All fallible operations return Result<T, Iox2Error>:

var result = node.ServiceBuilder()
    .Event()
    .Open("my_service");

if (result.IsOk)
{
    using var service = result.Unwrap();
    // Use service...
}
else
{
    Console.WriteLine($"Error: {result}");
}

Common Methods

  • IsOk - Check if operation succeeded
  • Unwrap() - Get value (throws if error)
  • Expect(message) - Get value with custom error message
  • UnwrapOr(default) - Get value or default
  • Match(onOk, onError) - Pattern matching

Performance Considerations

Loan vs Copy

iceoryx2 provides two ways to send data:

Loan (Zero-Copy):

using var sample = publisher.Loan().Unwrap();
ref var data = ref sample.GetPayloadRef();
data.Value = 42;  // Write directly to shared memory
sample.Send();    // Transfer ownership, no copy

Copy (Convenient):

publisher.SendCopy(new MyData { Value = 42 });  // Copies data

Use Loan for:

  • Large payloads
  • High-frequency updates
  • Latency-sensitive applications

Use Copy for:

  • Small payloads
  • Simplicity over performance
  • Infrequent updates

WaitSet for Efficiency

Polling wastes CPU cycles. Use WaitSet for efficient event notification:

// ❌ Inefficient polling
while (true)
{
    var sample = subscriber.Receive().Unwrap();
    if (sample != null) ProcessSample(sample);
    Thread.Sleep(1);  // Wasted CPU + latency
}

// ✅ Efficient WaitSet
using var waitset = WaitSetBuilder.New().Create().Unwrap();
using var guard = waitset.AttachNotification(listener).Unwrap();

waitset.WaitAndProcess((id) => {
    if (id.HasEventFrom(guard))
    {
        // Process events...
    }
    return CallbackProgression.Continue;
});

Service Types

Publish-Subscribe

Best for: Continuous data streams, sensor readings, telemetry

┌───────────┐         ┌───────────┐
│ Publisher │────────▶│Subscriber1│
└───────────┘    │    └───────────┘
                 │    ┌───────────┐
                 └───▶│Subscriber2│
                      └───────────┘

Event

Best for: Lightweight notifications, wake-up signals, state changes

┌──────────┐  EventId  ┌──────────┐
│ Notifier │──────────▶│ Listener │
└──────────┘           └──────────┘

Events carry only an ID (ulong), not data payloads. Use when you need to signal that "something happened" without transferring data.

Request-Response

Best for: RPC, commands, queries

┌────────┐  Request   ┌────────┐
│ Client │───────────▶│ Server │
│        │◀───────────│        │
└────────┘  Response  └────────┘

Clients send requests and wait for responses.
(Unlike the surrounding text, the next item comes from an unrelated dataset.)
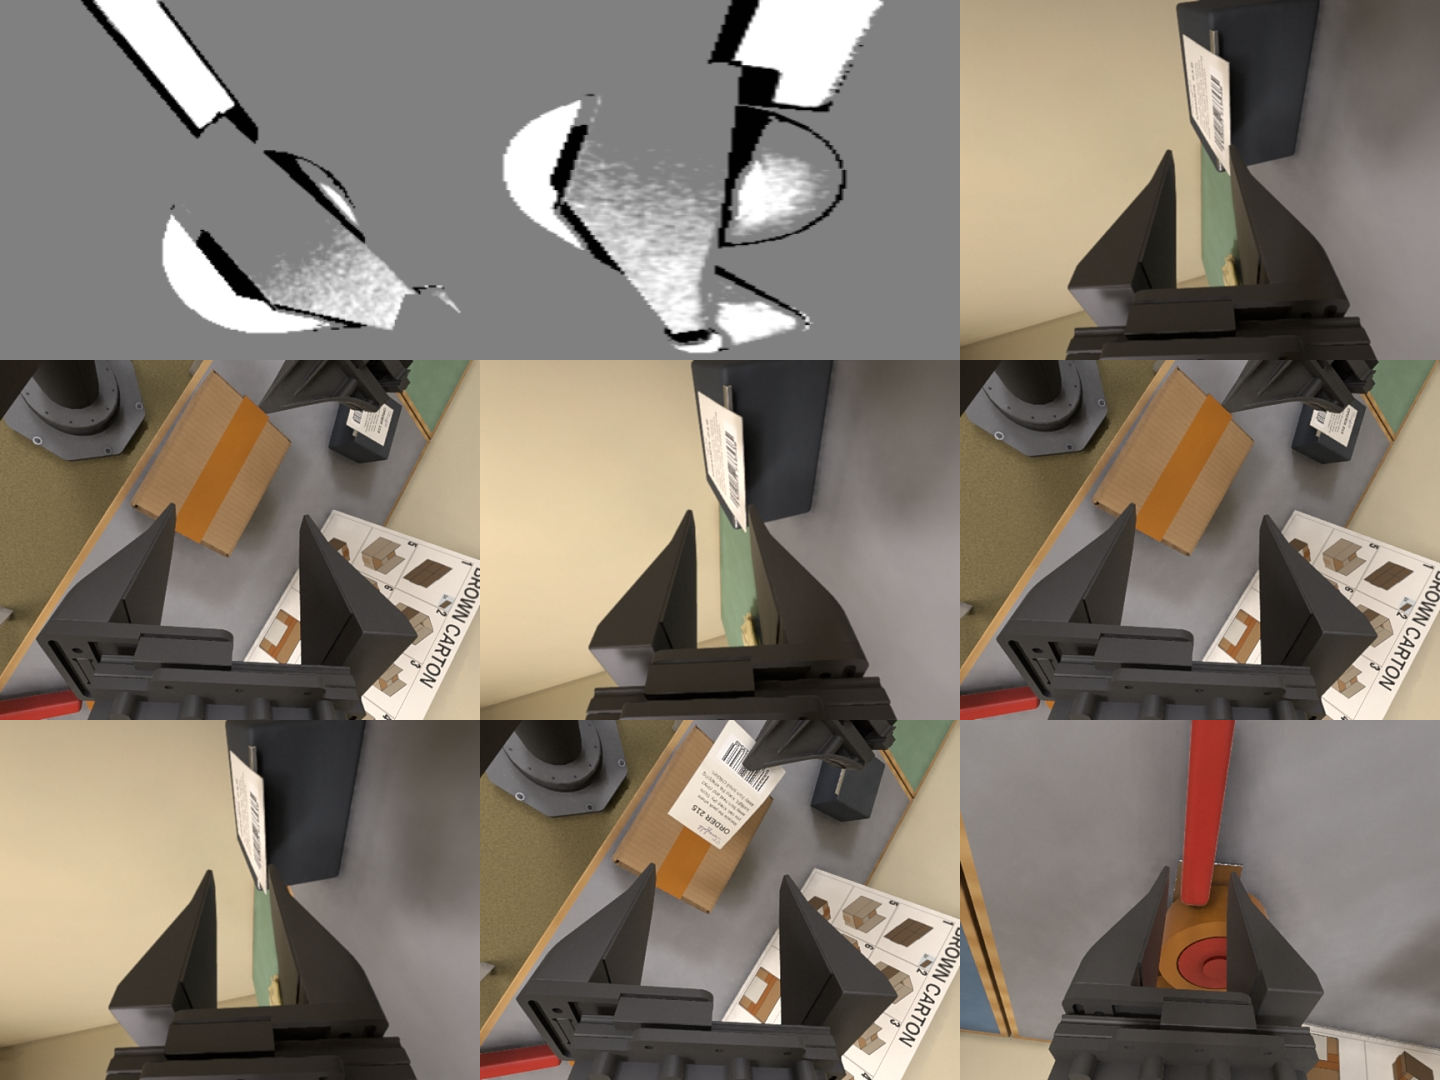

Multiple clients can connect to multiple servers.

Domains

Domains provide isolated communication groups. Services in different domains cannot see or communicate with each other.

Use cases:

  • Multi-tenant systems: Isolate customer data
  • Test/Production separation: Run both on same machine
  • Multiple instances: Run same application multiple times

Domains are configured at the iceoryx2 system level, not through the C# API directly. See the iceoryx2 documentation for domain configuration.